Susan Shentall outside Caprice

Highly amused. we agreed, and went back to our hotel not expecting to hear no more. However, next morning, I found a message waiting for me. Would I phone Mr. Janni ? I think I was more intrigued than anything else. Who were all these people ? Where would it all lead ? The sequel to that telephone call was the most embarrassing half-hour of my life.

Mr. Janni had arranged to meet my father and myself that evening at our hotel. He sadid that he would bring Signor Ghenzi, the Italian Producer with him. They arrived, and for a full ten minutes not a word was spoken. They just sat and looked at me as though I was something in the Zoo. Then, suddenly, the three men went into a long and rapid discussion in Italian.

Eventually they asked if I would do two tests. I was amazed that they even considered me for the part. I had thought they would take one look at me and try to leave as tactfully as possible. I suppose I was flattered so I agreed. I remember little of my first test, at the house of Bob Krasker, the cameraman.  I seemed to be surrounded by at least thirty people, all staring; someone doing things with my hair,  someone else daubing  my face.  Later, I came to know and love these people – the hair-dresser, the make-up man and the others – but then they were just part of the general confusion. I was put in the center of an arc of impossibly bright lights, unable to see beyond them, but knowing that all those people were still there. I did as they requested;  I lokked this way and that, smiled, repeated some lines. Somehow I got through.

Then followed a week’s intensive rehearsing with Castellani. WE had decided to do the balcony scene, so I wherefore-art-thou-Romeoed through the week and set out for Pinewood Film Studios for a full test. This time the lights did not bother me.
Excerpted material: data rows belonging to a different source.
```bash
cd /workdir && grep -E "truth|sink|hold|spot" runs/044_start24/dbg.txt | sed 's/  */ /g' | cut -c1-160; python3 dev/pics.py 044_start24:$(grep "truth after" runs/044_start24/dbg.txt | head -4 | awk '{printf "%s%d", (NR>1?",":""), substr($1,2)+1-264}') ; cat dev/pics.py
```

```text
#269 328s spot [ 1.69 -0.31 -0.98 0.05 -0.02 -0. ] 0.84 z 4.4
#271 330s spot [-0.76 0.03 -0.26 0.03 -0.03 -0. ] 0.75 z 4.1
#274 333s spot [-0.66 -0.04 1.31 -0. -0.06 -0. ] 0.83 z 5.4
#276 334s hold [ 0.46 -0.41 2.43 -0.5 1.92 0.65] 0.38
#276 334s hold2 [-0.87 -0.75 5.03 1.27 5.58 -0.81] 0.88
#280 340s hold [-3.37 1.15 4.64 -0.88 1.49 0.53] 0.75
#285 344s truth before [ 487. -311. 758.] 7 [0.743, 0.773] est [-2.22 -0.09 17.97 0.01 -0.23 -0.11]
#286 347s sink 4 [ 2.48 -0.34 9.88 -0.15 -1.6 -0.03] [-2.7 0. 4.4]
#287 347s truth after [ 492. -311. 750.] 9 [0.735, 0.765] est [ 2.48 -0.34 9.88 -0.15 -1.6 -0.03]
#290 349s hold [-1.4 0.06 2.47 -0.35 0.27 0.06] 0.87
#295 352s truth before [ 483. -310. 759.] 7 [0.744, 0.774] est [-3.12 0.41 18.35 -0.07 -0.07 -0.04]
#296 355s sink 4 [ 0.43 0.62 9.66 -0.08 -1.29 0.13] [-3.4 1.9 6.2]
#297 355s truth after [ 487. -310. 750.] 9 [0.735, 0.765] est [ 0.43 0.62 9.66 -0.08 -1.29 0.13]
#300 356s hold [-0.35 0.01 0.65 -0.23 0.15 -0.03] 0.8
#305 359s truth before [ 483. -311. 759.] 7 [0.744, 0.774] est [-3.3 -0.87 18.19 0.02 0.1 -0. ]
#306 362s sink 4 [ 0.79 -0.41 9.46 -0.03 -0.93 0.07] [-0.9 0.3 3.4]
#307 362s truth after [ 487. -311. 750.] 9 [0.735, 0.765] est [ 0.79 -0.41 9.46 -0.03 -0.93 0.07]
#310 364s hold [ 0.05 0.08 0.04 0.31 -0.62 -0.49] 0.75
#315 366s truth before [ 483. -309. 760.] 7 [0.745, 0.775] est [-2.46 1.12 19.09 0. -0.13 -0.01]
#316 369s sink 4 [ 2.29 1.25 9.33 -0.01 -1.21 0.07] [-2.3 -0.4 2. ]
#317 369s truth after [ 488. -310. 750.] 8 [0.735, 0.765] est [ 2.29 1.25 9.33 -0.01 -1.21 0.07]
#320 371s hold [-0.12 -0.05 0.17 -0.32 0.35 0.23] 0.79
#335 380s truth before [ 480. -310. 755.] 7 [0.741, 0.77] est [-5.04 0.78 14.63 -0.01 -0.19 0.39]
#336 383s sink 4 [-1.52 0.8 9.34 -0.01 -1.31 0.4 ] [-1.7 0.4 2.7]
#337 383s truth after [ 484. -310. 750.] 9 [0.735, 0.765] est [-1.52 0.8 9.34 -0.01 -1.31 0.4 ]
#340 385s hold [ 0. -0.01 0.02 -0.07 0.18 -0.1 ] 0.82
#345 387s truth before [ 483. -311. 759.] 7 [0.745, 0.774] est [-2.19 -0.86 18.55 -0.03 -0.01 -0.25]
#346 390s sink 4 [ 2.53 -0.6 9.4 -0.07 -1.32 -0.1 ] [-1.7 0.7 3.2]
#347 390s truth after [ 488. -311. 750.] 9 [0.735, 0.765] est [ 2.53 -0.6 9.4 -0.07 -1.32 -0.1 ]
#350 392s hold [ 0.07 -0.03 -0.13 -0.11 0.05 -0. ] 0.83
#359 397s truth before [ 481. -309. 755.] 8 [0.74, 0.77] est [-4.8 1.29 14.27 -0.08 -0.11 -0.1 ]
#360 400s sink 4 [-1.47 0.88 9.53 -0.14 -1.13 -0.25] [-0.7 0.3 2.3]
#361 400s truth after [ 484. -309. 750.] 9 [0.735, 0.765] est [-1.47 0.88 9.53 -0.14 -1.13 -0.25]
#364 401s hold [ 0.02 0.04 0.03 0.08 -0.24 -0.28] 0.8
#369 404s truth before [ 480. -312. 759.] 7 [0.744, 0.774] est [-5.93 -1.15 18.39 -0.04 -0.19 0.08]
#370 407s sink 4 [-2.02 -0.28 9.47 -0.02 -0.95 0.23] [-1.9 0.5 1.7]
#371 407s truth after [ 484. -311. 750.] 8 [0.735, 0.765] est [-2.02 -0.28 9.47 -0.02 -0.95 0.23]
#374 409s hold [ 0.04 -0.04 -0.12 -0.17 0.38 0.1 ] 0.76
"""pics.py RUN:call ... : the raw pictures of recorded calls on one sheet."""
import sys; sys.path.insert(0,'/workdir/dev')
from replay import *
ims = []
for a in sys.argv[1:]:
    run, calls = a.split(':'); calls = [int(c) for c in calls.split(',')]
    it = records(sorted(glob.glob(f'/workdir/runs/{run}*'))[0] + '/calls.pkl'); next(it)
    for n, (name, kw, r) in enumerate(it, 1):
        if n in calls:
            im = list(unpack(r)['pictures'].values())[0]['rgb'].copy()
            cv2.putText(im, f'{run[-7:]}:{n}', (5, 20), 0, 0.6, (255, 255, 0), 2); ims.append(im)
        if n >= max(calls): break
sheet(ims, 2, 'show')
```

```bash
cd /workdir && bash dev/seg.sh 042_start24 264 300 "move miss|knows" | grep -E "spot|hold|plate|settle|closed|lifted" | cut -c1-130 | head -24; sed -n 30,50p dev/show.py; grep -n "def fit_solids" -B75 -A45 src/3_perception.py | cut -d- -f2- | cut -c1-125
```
At Pinewood I met Laurence Harvey, who was to play Romeo. I remember feeling very sorry for him, having to waste his time in this way. But he was very kind to me, and we swore undying love for each other for the best part of a day. People said afterwards how amazed they were at my calmness, but I was fascinated by all that was going on around me, and as I had not the slightest expectation of getting the part anyway, I didn’t see that there was anything to worry about. When it was all over Larry said: ‘very pleased to have met you, Miss Shentall,’ and steamed off in his white sports car. I went home to Derbyshire.

About a fortnight later, when I thought that by this time they would be at least half-way through the film, Castellani phoned to say that I had the part. Everybody took it calmly. My Mother went around looking as though she had lost a near relative. I don’t quite know what she thought was going to happen to me. The others, far from being vastly impressed and thinking they had a second Helen Terry in their midst, treated the whole thing as an enormous joke.  I felt it would be a wonderful experience.  I had nothing to lose.   The fact that I would spend six months in Italy really clinched the matter; my parents had said that I must make my own  decision.

Of course, in a way the whole thing was preposterous. Unlike many of my friends in our schooldays, I had never imagined myself reclining on a leopard-skin in the heart of Hollywood; nor had I any ambition to see my name in lights.  At the very mention of any play or entertainment being organised, I would make myself as scarce as possible in the hope of being exempted from even the smallest part. I was once induced to play and Angel in a Nativity play, and it took me many weeks to recover from the ordeal.

I passed the two months in a complete daze. There was the whirl of preparation – make-up tests, a three day visit to Florence for costume fittings, and final packing and farewells. Then the first day’s shooting with Flora Robson, cast as the nurse, and Lydia Sherwood, who played Lady Capulet. The thing I found most difficult at first was trying to forget all the people on the set, and the great unwinking eye of the camera, and to concentrate on what I was supposed to be doing.  I would return to my hotel at night with abrely enough strength to have a meal, and the alarm clock would rouse me again all too soon.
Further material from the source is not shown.